Папа, отложив вилку, поднимает на меня глаза. Он не смотрит на Халвора, который орет «черт побери», его взгляд устремлен прямо на меня.
— Моника, почему ты такая зануда? — вздыхает Элиза.
— Что? — восклицаю я. — А что не так?
Элиза поворачивается к отцу.
— Ну, так что насчет дачи? — спрашивает она. — Если вы не поедете. Мы же будем предельно осторожны. Само собой. Так хочется горным воздухом подышать! Всего на несколько дней!
Густые волосы у папы на затылке и по бокам обрамляют почти лысую макушку, все, что там осталось, — несколько волосков, правда толстых, как конский волос, они зачесаны наискосок. На Элизу папа не обращает никакого внимания, он смотрит на меня, наклоняется ко мне. Я даже моргнуть не могу, так у меня все глаза высохнут. Он набирает воздуха, чтобы что-то сказать, но тут встревает Элиза:
— Мы будем перекрывать газ в баллоне каждый раз после готовки.
И папа отводит от меня взгляд.
— Мы обсудим это потом, — говорит он Элизе.
Пятна солнечного света и тени танцуют по стене гостиной. Они то скользят, то дрожат, то слегка подпрыгивают — вверх и вниз. Резкий порыв ветра ударяет в крону деревьев перед окном, и причудливый узор из света и тени рассыпается, все вокруг сначала заливает яркий свет, потом — темнота, снова вспыхивает свет, и узор из света и тени возвращается. Но он уже другой. Так и жизнь, она может измениться в один миг, и может меняться множество раз в течение дня. Меняюсь и я, и больше уже никогда не стану прежней. Я сижу, не двигаясь, в зеленом кресле и дышу ровно и спокойно, а листья за окном трепещут и колышутся без остановки. Моя единственная надежда в том, что я буду меняться бесконечно. Я сижу босая, с грязными ногтями на ногах.

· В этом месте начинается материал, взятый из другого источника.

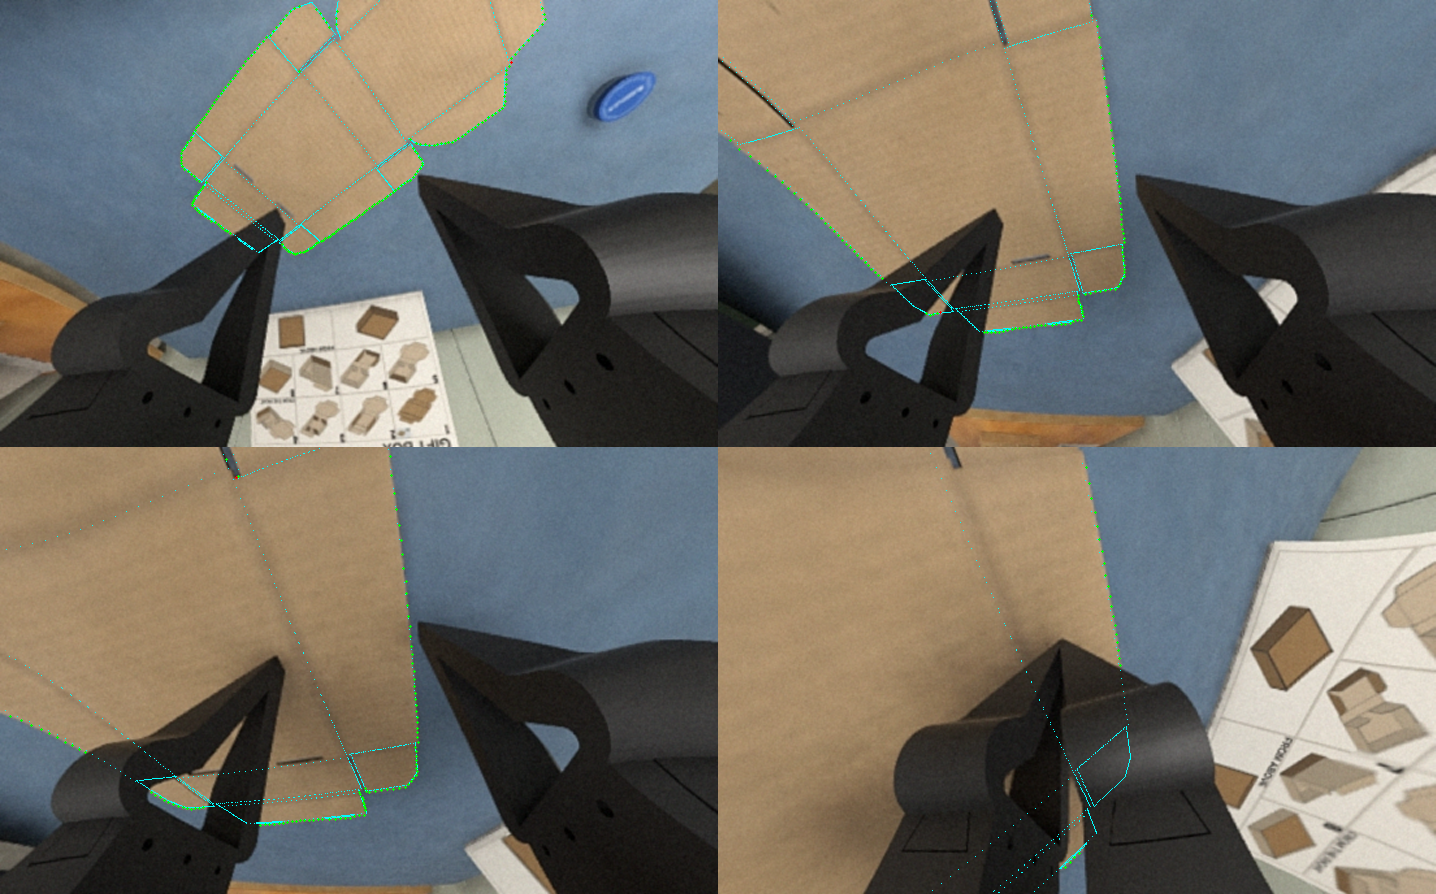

Папа похлопывает Кнертена у дверей и говорит: «Ах ты, какой же ты славный, и какая у тебя чудесная собачья жизнь». Я зову Кнертена, но он только поворачивает голову и, мельком взглянув на меня, бежит за папой. Теперь меня никто не любит, на меня нельзя положиться. Мама с папой проходят мимо, не глядя на меня. Словно надеются, что то чувство, которое они ко мне испытывают, исчезнет само по себе, а пока кто-нибудь другой возьмет на себя заботу обо мне или я сама справлюсь — вот на что они рассчитывают. Они даже не попросили меня убрать со стола или вымыть посуду. Тетя Лив любезна со мной, но в ее дружелюбии сквозит грусть. От моих рук, грязных и липких, пахнет лошадью, и этот запах неистребим. У Элизы вид занятой и отстраненный, она собирает вещи, пора возвращаться в Осло в медицинский колледж. А я не хочу, чтобы она уезжала.